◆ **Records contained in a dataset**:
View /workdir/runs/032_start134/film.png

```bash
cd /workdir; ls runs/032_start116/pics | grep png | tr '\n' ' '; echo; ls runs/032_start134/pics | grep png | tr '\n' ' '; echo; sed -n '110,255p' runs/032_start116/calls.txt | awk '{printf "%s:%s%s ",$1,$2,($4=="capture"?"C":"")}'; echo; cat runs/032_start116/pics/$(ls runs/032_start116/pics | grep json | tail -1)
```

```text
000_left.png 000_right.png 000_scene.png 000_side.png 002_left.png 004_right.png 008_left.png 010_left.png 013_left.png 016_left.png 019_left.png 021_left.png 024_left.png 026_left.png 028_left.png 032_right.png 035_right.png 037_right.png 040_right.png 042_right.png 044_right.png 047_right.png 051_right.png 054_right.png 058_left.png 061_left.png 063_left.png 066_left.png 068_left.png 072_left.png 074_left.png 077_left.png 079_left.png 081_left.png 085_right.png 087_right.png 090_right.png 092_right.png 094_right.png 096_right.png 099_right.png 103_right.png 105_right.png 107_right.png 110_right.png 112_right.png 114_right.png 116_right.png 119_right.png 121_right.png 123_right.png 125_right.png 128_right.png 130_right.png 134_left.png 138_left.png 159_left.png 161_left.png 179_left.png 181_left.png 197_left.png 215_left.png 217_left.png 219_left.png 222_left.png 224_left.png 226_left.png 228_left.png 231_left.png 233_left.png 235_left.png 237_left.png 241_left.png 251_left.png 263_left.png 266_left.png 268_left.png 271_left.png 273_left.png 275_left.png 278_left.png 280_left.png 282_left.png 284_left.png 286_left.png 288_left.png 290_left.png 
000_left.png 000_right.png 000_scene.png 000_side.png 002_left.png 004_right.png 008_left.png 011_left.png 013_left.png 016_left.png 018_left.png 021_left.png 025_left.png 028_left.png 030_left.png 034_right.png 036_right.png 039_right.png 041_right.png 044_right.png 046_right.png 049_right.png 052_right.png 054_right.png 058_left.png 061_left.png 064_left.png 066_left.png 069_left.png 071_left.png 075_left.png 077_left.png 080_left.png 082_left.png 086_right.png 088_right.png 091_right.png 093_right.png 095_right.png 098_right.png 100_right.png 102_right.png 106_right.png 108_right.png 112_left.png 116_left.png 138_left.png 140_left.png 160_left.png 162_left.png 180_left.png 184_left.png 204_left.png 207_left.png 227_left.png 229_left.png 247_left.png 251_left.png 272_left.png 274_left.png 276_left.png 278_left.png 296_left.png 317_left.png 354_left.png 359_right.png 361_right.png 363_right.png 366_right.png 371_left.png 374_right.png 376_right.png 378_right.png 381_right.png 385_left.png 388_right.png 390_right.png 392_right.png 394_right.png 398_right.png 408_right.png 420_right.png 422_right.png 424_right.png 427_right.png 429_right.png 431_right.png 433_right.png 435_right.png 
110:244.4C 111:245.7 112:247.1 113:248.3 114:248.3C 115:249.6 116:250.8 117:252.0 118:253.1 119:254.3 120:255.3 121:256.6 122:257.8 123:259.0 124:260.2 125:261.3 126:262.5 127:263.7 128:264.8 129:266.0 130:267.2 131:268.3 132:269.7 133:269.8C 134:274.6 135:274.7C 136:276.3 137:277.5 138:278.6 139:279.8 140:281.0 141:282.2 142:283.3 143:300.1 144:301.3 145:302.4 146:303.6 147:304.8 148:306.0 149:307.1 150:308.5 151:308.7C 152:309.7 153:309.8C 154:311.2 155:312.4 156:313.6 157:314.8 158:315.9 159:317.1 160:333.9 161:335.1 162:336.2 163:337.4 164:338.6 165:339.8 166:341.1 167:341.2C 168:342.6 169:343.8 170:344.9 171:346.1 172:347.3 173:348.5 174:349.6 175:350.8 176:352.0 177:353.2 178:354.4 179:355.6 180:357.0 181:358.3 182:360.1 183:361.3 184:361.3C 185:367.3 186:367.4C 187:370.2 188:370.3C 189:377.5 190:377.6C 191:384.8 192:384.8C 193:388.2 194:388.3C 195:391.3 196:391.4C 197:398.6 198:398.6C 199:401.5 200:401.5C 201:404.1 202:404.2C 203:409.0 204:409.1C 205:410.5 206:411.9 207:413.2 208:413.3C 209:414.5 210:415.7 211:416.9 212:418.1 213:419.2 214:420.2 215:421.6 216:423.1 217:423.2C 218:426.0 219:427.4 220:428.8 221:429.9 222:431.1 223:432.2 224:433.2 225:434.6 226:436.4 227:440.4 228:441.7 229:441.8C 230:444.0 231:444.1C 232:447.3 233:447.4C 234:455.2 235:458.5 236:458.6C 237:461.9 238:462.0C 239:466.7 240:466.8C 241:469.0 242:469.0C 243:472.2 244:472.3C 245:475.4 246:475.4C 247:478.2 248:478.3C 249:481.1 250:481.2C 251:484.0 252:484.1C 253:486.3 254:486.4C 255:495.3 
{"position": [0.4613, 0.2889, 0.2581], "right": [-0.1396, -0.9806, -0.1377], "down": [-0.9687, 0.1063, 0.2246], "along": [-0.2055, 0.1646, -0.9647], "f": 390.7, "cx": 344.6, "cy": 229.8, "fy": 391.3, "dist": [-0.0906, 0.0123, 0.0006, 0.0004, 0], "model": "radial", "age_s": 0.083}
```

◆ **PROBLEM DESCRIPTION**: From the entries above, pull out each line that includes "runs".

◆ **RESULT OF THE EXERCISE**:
View /workdir/runs/032_start134/film.png
cd /workdir; ls runs/032_start116/pics | grep png | tr '\n' ' '; echo; ls runs/032_start134/pics | grep png | tr '\n' ' '; echo; sed -n '110,255p' runs/032_start116/calls.txt | awk '{printf "%s:%s%s ",$1,$2,($4=="capture"?"C":"")}'; echo; cat runs/032_start116/pics/$(ls runs/032_start116/pics | grep json | tail -1)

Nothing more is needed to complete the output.